An Army medic at Bagram, identified only as “Mr. M,” revealed Monday that he saw Khadr hooded in a 5-by-5-foot cage, with his handcuffed arms chained forehead-high to a metal grate — a punishment the medic called a “common practice” at Bagram. When he had the guard lift the hood covering Khadr’s head, he found Khadr was crying and appeared “scared and frustrated.” At the time, Khadr was 16 years old and still recovering from two gunshot wounds in his shoulder and back.

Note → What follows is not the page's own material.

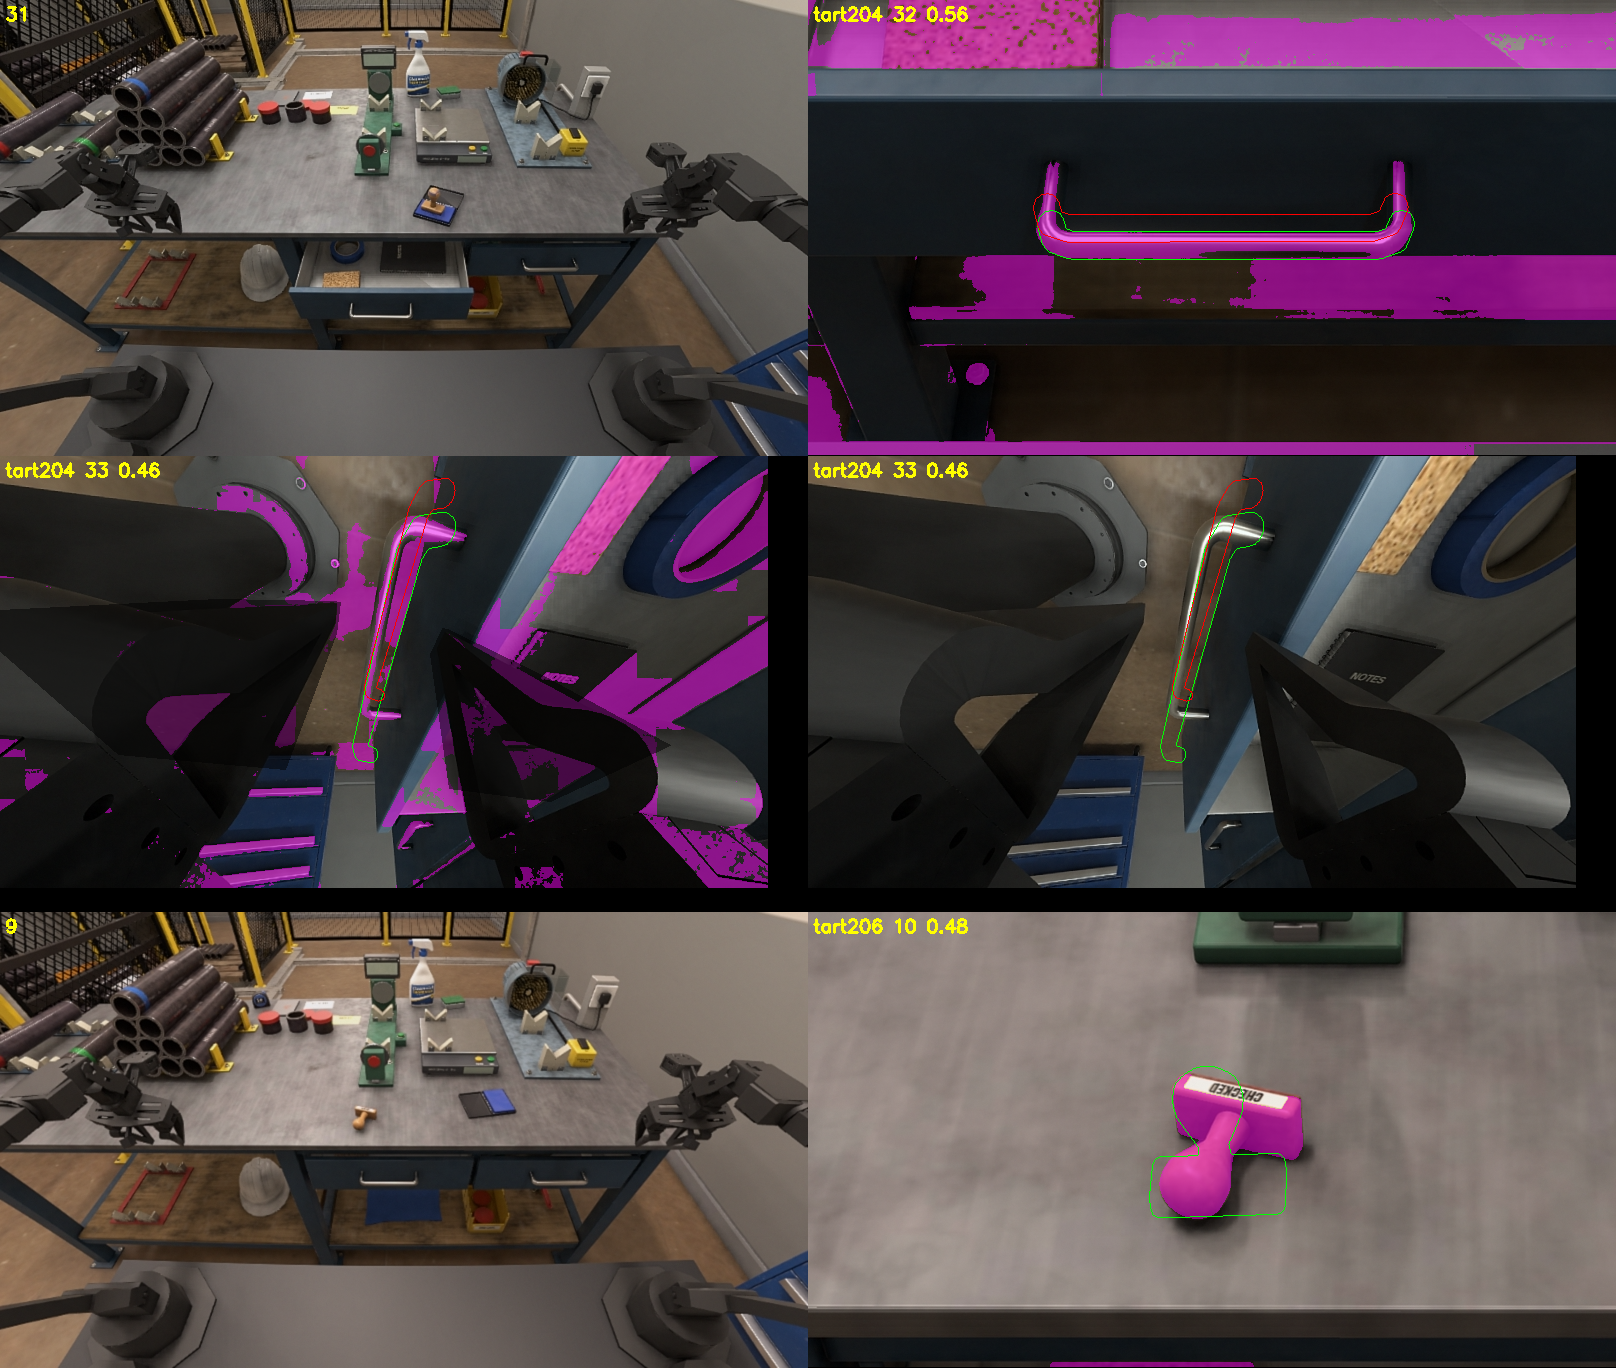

Khadr’s lawyer Barry Coburn told reporters this was “the most substantial” independent corroboration of Khadr’s claims of abuse. Coburn said, “I think it’s quite interesting, really, to see that a witness — not a witness that we called, but a witness the government called — has so directly and substantially corroborated an allegation of what I regard as egregious, inexcusable, and repulsive abusive treatment.”

On Tuesday, an Army Master Sergeant identified only as “Interrogator 2” revealed that the 15-year-old was gravely wounded, sedated and on a stretcher when he was first interrogated at Bagram. The interrogation took place on the day Khadr was moved to the detention facility from the base’s field hospital, where he underwent four surgeries in the two weeks after his capture.

According to Interrogator 2, Khadr’s first interrogation at Bagram was conducted by a military interrogator identified only as “Interrogator 1,” who was later court-martialed for detainee abuse at Bagram. Canadian press reports identify the interrogator as Army Sgt. Joshua Claus. Khadr’s previous defense lawyer has suggested that Claus was Khadr’s principal interrogator at Bagram.

Claus was convicted for his role in the death of an Afghan taxi driver named Dilawar who died in custody while in Bagram in 2002. Claus was one of his final interrogators. Coroners found that Dilawar’s legs had “basically been pulpified,” and the injuries were comparable to being run over by a bus. Claus pleaded guilty in 2005 to maltreatment and assault, and was sentenced to five months in prison. He admitted to forcing water down Dilawar’s throat and twisting a hood over his head. Dilawar’s death was the subject of the Oscar-winning film Taxi to the Dark Side. The ACLU obtained Dilawar’s autopsy report (PDF) through the Freedom of Information Act.

The military intelligence unit involved in Khadr’s interrogations at Bagram — Claus’s unit — was the same unit implicated in the deaths of two detainees at that prison. U.S. investigators later recommended that 27 members of that unit be criminally prosecuted.

Given the revelations of the past two days, it is more apparent than ever that the Obama administration must reverse course and repatriate Omar Khadr to Canada, instead of pursuing the misguided prosecution of a tortured child in a discredited and second-class system of justice.